BERLIN – The notion requires something of an-apples-and-oranges leap, but President Vladimir Putin of Russia and Chancellor Angela Merkel of Germany may have more in common than their experience in the former East Germany and the ability to speak each other’s language. Both defy their critics by continuing to pursue policies that are bad for economic growth.
From their perspective, however, it may make sense to resist placing growth above other considerations.
Conventional wisdom holds that if gross domestic product is growing, a government must be doing something right, or at least nothing too wrong. If GDP drops 0.2 percent, as it did in Germany in the second quarter of this year, and especially if it goes down for two consecutive quarters — the formal definition of a recession — the government is supposed to do something about it.
Merkel is under pressure to borrow and spend more to address the slowdown. For Putin, who is faced with a potential recession, the course would be comply with Western demands on Ukraine and earn the lifting of economic sanctions.
The GDP, however, is a deeply flawed reflection of a nation’s welfare. Simon Kuznets, who laid the groundwork for the modern methods of GDP calculation, asked in a report to the U.S. Congress in 1934, “If the GDP is up, why is America down?”
He continued: “Distinctions must be kept in mind between quantity and quality of growth, between costs and returns, and between the short and long run. Goals for more growth should specify more growth of what and for what.” Both Merkel and Putin are trying to mind those distinctions.
In Germany, the low growth and threat of recession don’t necessarily mean living standards will deteriorate. Economics Minister Sigmar Gabriel forecast that the number of working Germans would increase by 325,000 this year, and by half as many more in 2015.
At the same time, he said, the number of unemployed would stay at 2.9 million, or about 4.9 percent. Net wages per employee will increase by 2.6 percent this year and by 2.7 percent next year.
With such numbers in hand, German officials must be asking themselves what would be achieved if they gave in to the growing demands from both home and abroad to resort to deficit spending.

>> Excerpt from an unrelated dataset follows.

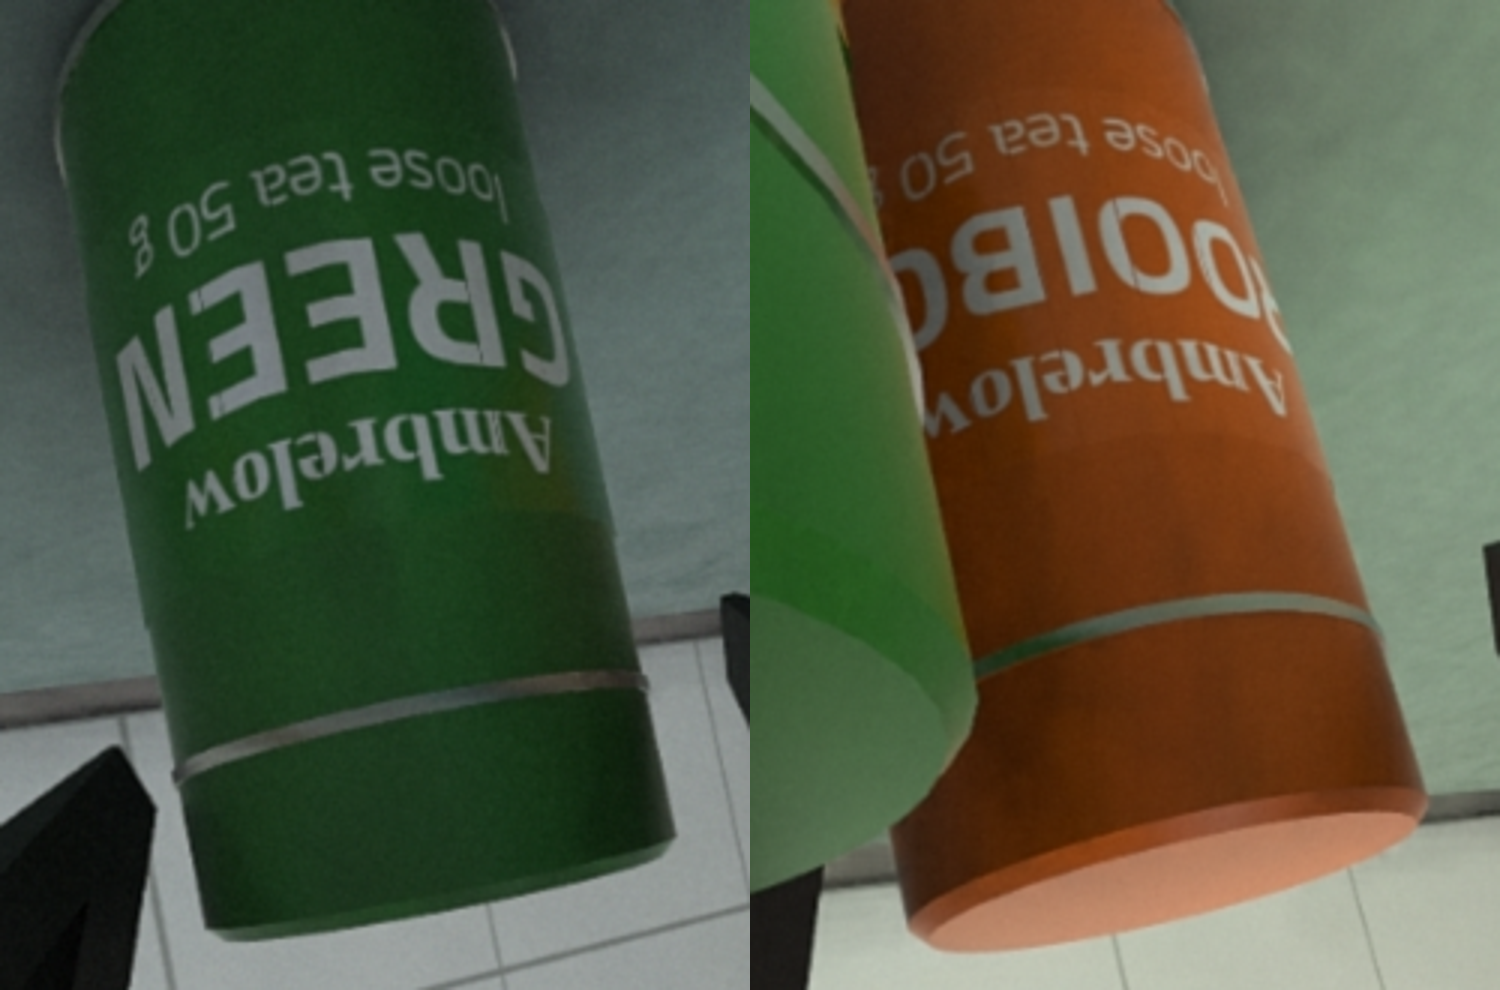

German officials must weigh two calculations. First, there’s Merkel’s longstanding promise to balance the budget and begin net borrowing by 2015. That is important politically because Germans are a financially prudent nation with one of the highest household saving rates, and because German culture puts an emphasis on responsibility and keeping promises.
It is also a matter of strategy for Merkel, who has emerged as the de facto leader of the European Union and is attempting to lead by example. France is pushing to be allowed to disregard European deficit rules, and Italy is pressing for more latitude in spending.
A German turnaround might send the wrong signal and could be seen as a betrayal by Austria and the Netherlands, which have sided with Germany on the need for deficit reduction.
On the other hand, there is the possibility that some debt-driven spending by Germany could revive GDP growth in the short term. Merkel has indicated that she sees that kind of growth as just meaningless statistics.
In addition, she may find it difficult to understand why she earns praise for taking a principled stand on sanctions against Russia, which put a damper on growth, but is scolded for being similarly conscientious about fiscal responsibility, another brake on GDP numbers.
Putin’s calculus is different. He has often bragged about Russia’s 7 percent annual expansion between 2000 and 2008, but he knew that much of that was attributable to high raw materials prices.
Natural resources revenue accounts for 18.7 percent of Russia’s GDP, and the windfall from oil, gas and metals long enabled Russia to show spectacular growth. The GDP numbers must seem ephemeral to Putin because they are so dependent on unpredictable external factors beyond his control.
So instead of pursuing policies in response to the economy’s performance, Putin is tightening his grip on power and stepping up propaganda efforts to weather the lean times ahead.
To a certain extent, the weakening of oil prices plays into his hands politically: A majority of Russians believes the West is waging a war on their country and many are willing to accept some hardship. Besides, even lower oil prices give Putin plenty of wealth to distribute to public sector and security service workers, who make up his support base.
There is no reason for Putin to fight for fractions of a percentage point in GDP growth by conceding any ground to the West. As with Merkel, it is a matter of cost and return.